Apa sih autoimun itu
Banyak orang yang masih awam dengan istilah autoimun. Dokter Spesialis Penyakit Dalam Konsultan Alergi dan Imunologi Klinik Mayapada Hospital sekaligus Guru Besar Fakultas Kedokteran Universitas Indonesia (UI) Prof Dr dr Iris Rengganis Sp PD-KAI, FINASIM, mengatakan, autoimun adalah kondisi ketika sistem kekebalan tubuh yang seharusnya berfungsi menyerang dan mengeliminasi kuman justru menyerang sel-sel tubuhnya sendiri.
Serangan sel imun tersebut dapat menimbulkan gejala sistemik yang mencakup berbagai macam organ.

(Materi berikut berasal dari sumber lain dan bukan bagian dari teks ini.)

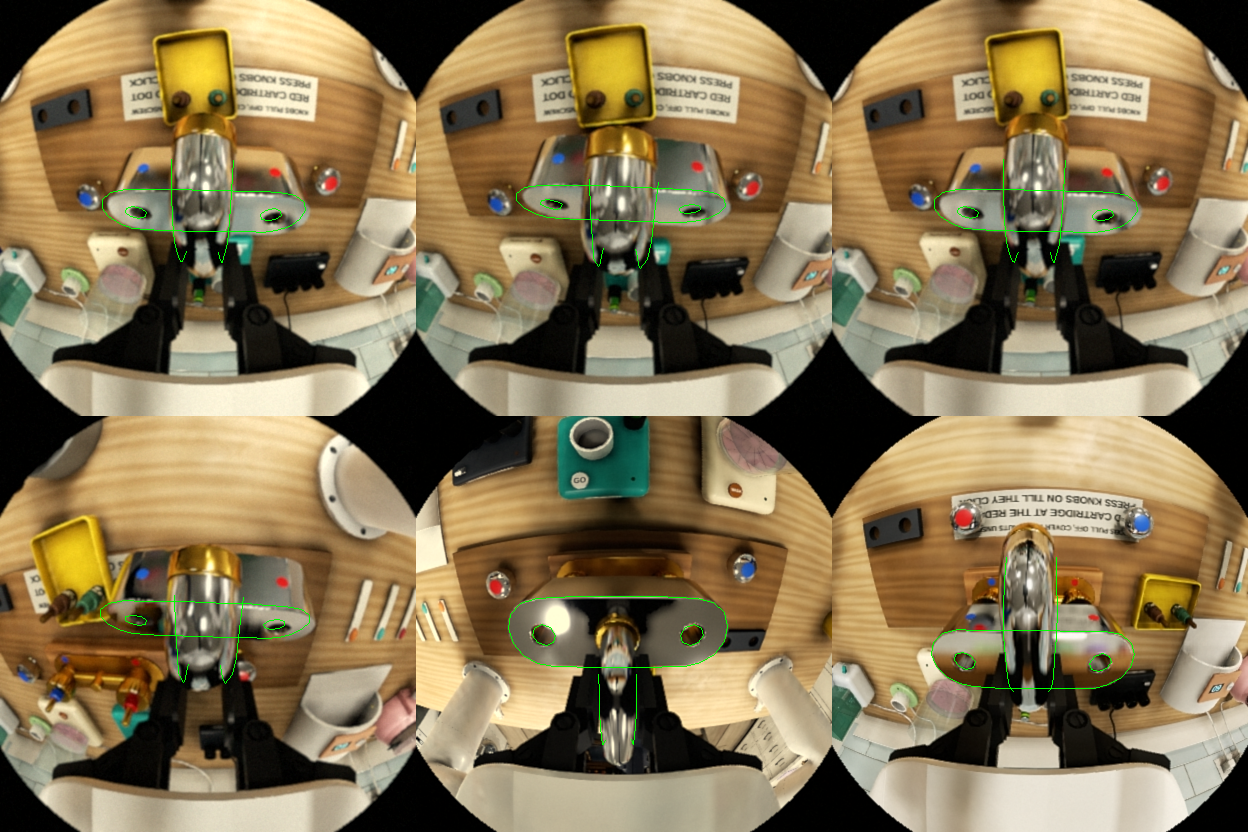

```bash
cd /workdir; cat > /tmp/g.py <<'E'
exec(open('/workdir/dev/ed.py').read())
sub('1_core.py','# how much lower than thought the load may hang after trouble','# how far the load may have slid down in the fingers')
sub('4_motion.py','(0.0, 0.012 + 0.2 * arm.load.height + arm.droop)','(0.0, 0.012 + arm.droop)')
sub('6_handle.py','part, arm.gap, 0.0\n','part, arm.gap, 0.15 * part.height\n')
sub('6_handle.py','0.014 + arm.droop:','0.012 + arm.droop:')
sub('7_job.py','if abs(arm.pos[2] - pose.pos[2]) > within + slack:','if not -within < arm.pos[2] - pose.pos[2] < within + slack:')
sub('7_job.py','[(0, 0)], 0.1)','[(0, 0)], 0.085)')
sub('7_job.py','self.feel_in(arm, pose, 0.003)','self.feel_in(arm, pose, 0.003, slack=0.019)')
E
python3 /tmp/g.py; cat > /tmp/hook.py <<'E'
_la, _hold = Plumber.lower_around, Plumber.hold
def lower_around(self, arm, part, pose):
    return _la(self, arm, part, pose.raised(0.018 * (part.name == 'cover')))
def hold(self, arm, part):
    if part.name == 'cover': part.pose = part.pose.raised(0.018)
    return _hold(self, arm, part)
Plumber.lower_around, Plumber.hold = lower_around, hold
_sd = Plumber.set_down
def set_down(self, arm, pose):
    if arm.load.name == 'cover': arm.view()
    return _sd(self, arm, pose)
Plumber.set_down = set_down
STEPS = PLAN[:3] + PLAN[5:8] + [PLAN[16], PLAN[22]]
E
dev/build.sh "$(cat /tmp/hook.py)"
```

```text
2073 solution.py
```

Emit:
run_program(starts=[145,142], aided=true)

Menurut Profesor Iris, penyebab penyakit autoimun belum diketahui pasti sampai saat ini. Namun, faktor individu dan lingkungan disinyalir menjadi pemicu penyakit tersebut. Faktor individu yang dimaksud adalah kerentanan genetik yang diturunkan dari generasi ke generasi. “Sementara itu, faktor lingkungan bisa berupa pola makan yang tidak sehat, stres psikologis, sampai intensitas bekerja yang berlebihan. Hal ini dapat menyebabkan munculnya penyakit autoimun pada individu yang rentan,” kata Prof Iris dalam keterangan tertulis yang diterima Kompas.com, Senin (23/8/2021).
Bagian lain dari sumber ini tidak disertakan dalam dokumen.